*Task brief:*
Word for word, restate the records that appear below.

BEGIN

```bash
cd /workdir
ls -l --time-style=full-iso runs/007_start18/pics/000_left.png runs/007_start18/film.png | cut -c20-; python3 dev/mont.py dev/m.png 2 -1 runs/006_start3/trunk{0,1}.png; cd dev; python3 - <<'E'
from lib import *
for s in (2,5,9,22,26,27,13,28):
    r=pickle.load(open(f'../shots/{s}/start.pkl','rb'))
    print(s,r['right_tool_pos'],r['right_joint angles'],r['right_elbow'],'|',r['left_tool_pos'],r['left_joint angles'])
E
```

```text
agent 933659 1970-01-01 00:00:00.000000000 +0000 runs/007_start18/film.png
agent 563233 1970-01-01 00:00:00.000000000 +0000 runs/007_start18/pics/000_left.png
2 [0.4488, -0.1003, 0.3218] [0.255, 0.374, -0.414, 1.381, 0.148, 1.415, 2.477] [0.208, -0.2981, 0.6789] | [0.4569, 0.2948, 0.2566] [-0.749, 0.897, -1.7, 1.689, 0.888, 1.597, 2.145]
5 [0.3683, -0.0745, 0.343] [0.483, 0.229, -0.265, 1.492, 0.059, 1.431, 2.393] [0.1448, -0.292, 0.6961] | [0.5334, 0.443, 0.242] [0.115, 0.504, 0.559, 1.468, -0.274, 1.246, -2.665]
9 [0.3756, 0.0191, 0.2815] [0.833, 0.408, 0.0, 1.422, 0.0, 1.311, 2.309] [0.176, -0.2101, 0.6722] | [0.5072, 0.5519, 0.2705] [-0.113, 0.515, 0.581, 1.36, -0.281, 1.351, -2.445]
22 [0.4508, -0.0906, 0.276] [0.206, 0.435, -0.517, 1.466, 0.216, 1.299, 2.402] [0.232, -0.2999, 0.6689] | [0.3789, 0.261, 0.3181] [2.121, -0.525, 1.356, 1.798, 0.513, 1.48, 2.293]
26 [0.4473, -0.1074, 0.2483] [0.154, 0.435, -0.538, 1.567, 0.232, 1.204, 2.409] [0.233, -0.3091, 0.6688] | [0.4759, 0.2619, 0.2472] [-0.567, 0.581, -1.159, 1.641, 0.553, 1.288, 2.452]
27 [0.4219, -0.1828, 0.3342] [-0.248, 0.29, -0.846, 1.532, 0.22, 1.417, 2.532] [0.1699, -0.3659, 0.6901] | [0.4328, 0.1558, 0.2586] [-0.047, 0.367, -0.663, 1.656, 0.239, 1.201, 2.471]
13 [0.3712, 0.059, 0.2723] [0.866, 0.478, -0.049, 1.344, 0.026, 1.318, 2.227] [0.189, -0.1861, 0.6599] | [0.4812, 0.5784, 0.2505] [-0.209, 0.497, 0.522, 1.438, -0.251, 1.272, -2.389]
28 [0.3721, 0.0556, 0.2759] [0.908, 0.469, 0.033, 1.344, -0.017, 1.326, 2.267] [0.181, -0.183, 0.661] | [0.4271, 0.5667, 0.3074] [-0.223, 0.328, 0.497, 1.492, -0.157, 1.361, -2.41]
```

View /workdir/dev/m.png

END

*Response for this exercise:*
```bash
cd /workdir
ls -l --time-style=full-iso runs/007_start18/pics/000_left.png runs/007_start18/film.png | cut -c20-; python3 dev/mont.py dev/m.png 2 -1 runs/006_start3/trunk{0,1}.png; cd dev; python3 - <<'E'
from lib import *
for s in (2,5,9,22,26,27,13,28):
    r=pickle.load(open(f'../shots/{s}/start.pkl','rb'))
    print(s,r['right_tool_pos'],r['right_joint angles'],r['right_elbow'],'|',r['left_tool_pos'],r['left_joint angles'])
E
```

```text
agent 933659 1970-01-01 00:00:00.000000000 +0000 runs/007_start18/film.png
agent 563233 1970-01-01 00:00:00.000000000 +0000 runs/007_start18/pics/000_left.png
2 [0.4488, -0.1003, 0.3218] [0.255, 0.374, -0.414, 1.381, 0.148, 1.415, 2.477] [0.208, -0.2981, 0.6789] | [0.4569, 0.2948, 0.2566] [-0.749, 0.897, -1.7, 1.689, 0.888, 1.597, 2.145]
5 [0.3683, -0.0745, 0.343] [0.483, 0.229, -0.265, 1.492, 0.059, 1.431, 2.393] [0.1448, -0.292, 0.6961] | [0.5334, 0.443, 0.242] [0.115, 0.504, 0.559, 1.468, -0.274, 1.246, -2.665]
9 [0.3756, 0.0191, 0.2815] [0.833, 0.408, 0.0, 1.422, 0.0, 1.311, 2.309] [0.176, -0.2101, 0.6722] | [0.5072, 0.5519, 0.2705] [-0.113, 0.515, 0.581, 1.36, -0.281, 1.351, -2.445]
22 [0.4508, -0.0906, 0.276] [0.206, 0.435, -0.517, 1.466, 0.216, 1.299, 2.402] [0.232, -0.2999, 0.6689] | [0.3789, 0.261, 0.3181] [2.121, -0.525, 1.356, 1.798, 0.513, 1.48, 2.293]
26 [0.4473, -0.1074, 0.2483] [0.154, 0.435, -0.538, 1.567, 0.232, 1.204, 2.409] [0.233, -0.3091, 0.6688] | [0.4759, 0.2619, 0.2472] [-0.567, 0.581, -1.159, 1.641, 0.553, 1.288, 2.452]
27 [0.4219, -0.1828, 0.3342] [-0.248, 0.29, -0.846, 1.532, 0.22, 1.417, 2.532] [0.1699, -0.3659, 0.6901] | [0.4328, 0.1558, 0.2586] [-0.047, 0.367, -0.663, 1.656, 0.239, 1.201, 2.471]
13 [0.3712, 0.059, 0.2723] [0.866, 0.478, -0.049, 1.344, 0.026, 1.318, 2.227] [0.189, -0.1861, 0.6599] | [0.4812, 0.5784, 0.2505] [-0.209, 0.497, 0.522, 1.438, -0.251, 1.272, -2.389]
28 [0.3721, 0.0556, 0.2759] [0.908, 0.469, 0.033, 1.344, -0.017, 1.326, 2.267] [0.181, -0.183, 0.661] | [0.4271, 0.5667, 0.3074] [-0.223, 0.328, 0.497, 1.492, -0.157, 1.361, -2.41]
```

View /workdir/dev/m.png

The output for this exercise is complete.